Обрезание — телесный образ самопожертвования, а поскольку обрезается мужской половой член, то и образ жертвы родовой: все, кто когда-либо родятся от Авраама и его потомков, все они будут собственностью Бога, исполнителями Его воли, Его земным волевым и сознательным телом, так же как и иноплеменники, живущие среди потомков Авраама, добровольно согласившиеся на обрезание. Знак обрезания (а при этом ритуале обязательно должна вытечь хоть капля крови) — это знак полной родовой жертвы Богу, полного соединения с Богом и себя, и своих потомков. Из священного положения обрезанный выйти уже не может. Он постоянно находится в состоянии ритуальной чистоты — «ходит перед Богом»[15] до последнего дня своей жизни. Те же, кто не будут обрезаны, отпадут («да будут отсечены») от общества потомков Авраама, лишатся плодов избранничества, обещанных ему Богом, перестанут быть Его народом.
Чужая вера
Очень часто тот или иной герой Библии или весь еврейский народ, тяготясь этим даром святости, пытается отказаться от него. Но всегда — тщетно. Вся Библия, собственно, об этом: народ не соблюдает, народ падает, гибнет, но поднимается пророк, обвиняет, обличает, кто-то раскаивается, очищается, а кто-то погибает окончательно. В этой коллизии между следованием воле Бога и уходом в иное — вся Библия, вся ее суть. Но смысл вот этого постоянного, вечного, священного хождения пред Богом нам на первый взгляд непонятен. Как уже говорилось, если ритуал индийский или египетский дает в первую очередь личное бессмертие, то Закон Моисеев ничего подобного не обещает.
В Библии бесконечное число раз израильтяне увлекаются верой окружающих их народов, они начинают поклоняться Ваалам, Астартам, все от мала до велика, от царя до последнего земледельца, потом восстает пророк Илия или пророк Иеремия и обличает — и народ частично возвращается к Закону. Но почему Израиль обращался к богам иных народов?

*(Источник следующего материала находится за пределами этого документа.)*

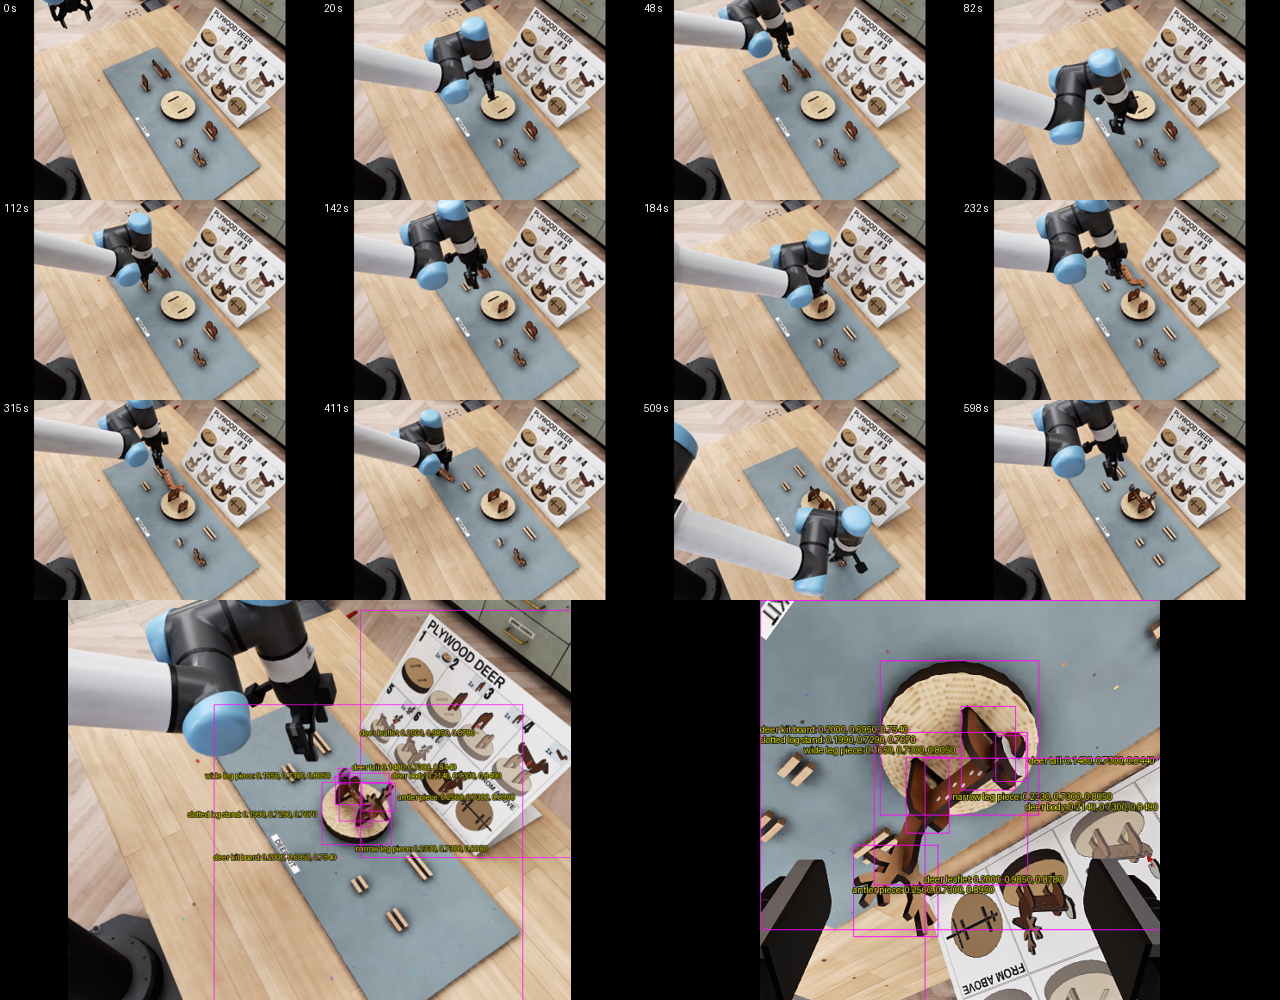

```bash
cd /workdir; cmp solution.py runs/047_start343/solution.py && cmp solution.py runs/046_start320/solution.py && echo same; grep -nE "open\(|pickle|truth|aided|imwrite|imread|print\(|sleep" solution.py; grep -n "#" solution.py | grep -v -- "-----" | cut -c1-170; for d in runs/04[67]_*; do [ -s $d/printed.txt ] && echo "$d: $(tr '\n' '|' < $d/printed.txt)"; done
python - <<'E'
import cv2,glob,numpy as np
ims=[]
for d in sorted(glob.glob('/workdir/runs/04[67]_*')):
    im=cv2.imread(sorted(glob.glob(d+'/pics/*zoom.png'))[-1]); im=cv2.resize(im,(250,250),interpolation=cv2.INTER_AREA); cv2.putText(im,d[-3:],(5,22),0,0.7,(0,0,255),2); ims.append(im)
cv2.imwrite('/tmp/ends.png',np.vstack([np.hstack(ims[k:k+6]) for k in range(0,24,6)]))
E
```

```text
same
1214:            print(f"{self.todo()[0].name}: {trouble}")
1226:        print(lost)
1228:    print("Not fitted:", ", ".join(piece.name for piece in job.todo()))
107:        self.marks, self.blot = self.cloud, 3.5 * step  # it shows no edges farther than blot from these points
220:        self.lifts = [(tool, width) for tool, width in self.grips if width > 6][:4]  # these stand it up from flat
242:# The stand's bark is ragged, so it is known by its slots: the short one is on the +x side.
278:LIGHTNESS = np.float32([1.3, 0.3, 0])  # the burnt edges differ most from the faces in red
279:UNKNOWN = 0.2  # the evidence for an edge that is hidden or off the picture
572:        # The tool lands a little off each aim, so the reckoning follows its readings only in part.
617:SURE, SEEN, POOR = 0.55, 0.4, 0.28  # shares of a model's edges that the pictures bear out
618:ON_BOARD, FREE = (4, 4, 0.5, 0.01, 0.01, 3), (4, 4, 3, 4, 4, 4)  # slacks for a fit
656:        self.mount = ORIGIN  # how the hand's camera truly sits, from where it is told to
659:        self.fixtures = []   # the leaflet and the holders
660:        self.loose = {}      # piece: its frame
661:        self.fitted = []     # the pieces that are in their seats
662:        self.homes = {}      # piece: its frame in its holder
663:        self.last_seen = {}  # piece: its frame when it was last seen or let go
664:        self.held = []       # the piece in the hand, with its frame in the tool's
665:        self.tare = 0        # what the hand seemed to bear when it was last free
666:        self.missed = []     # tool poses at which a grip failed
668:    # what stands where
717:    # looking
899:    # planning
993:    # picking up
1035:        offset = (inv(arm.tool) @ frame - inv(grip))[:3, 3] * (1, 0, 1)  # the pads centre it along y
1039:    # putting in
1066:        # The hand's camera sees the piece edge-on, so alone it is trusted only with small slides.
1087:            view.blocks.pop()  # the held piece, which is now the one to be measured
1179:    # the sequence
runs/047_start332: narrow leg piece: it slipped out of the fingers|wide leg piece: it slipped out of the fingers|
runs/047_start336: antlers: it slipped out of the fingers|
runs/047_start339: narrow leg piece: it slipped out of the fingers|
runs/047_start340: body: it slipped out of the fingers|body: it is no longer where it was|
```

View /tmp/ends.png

Этому есть много объяснений. Самое распространенное объяснение, уже довольно давнее и заново артикулированное крупнейшим библеистом второй половины ХХ века Гео Виденгреном, следующее: по мнению древних, каждый бог покровительствовал своей земле. Бог евреев покровительствовал тому месту, где было главное их святилище, а по мнению многих ученых, древнее святилище Израиля было на Синае. Когда же израильтяне вошли в Землю Обетованную, то надо было поклоняться богам этой земли, чтобы был хороший урожай, чтобы хищные звери не разоряли стада, чтобы, одним словом, все было хорошо. Однако о древнем еврейском святилище на Синае нам ничего не известно. Это просто досужий разговор. Доказательств нет никаких. А что касается поклонения евреев Астартам, Ваалам, Таммузу, то об этом нам прекрасно известно и из Библии, и из археологии Святой земли. Но, думаю, причина этого поклонения совсем не в том, в чем усматривал ее Виденгрен.
Дело в том, что боги, которым пытались поклоняться израильтяне (Ваалы и Астарты и всякие иные), — это боги, дающие личное бессмертие. Кто такой Ваал, то есть «господь»? Это бог-супруг Инанны, Иштар, Астарты, то есть Ваал — это «псевдоним» Думузи. А брак Думузи и Инанны — это парадигмальная передневосточная форма достижения бессмертия. Ритуальное воспроизведение брака человека Думузи и царицы неба Инанны — это, как верили повсюду на Переднем Востоке, верный путь к обретению личного бессмертия.
Когда израильтяне поклонялись Ваалам и Астартам, они просто-напросто жаждали личного бессмертия, они хотели обрести блаженное небесное вечное бытие у Владычицы Небесной (Инанна на шумерском — владычица небес), а не идти в мир теней, в безрадостную «страну без возврата». Им было мало, что их дети, их потомки станут великим и счастливым народом. Это и нам коммунисты в годы их власти говорили: «Вы тут поломайтесь, ребята, отдайте все силы делу партии, зато ваши потомки будут жить при коммунизме, когда каждому — по потребностям». Но нам хотелось счастья и свободы самим, мы не желали быть только навозом для будущего обильного урожая. Вот и израильтяне по той же причине уклонялись к ханаанским культам. Они хотели личного вечного блаженства, а не только счастливой жизни потомков, к тому же и временной. Но ничто так жестоко не осуждалось Богом, как это уклонение в чужую веру (евр. авода зара).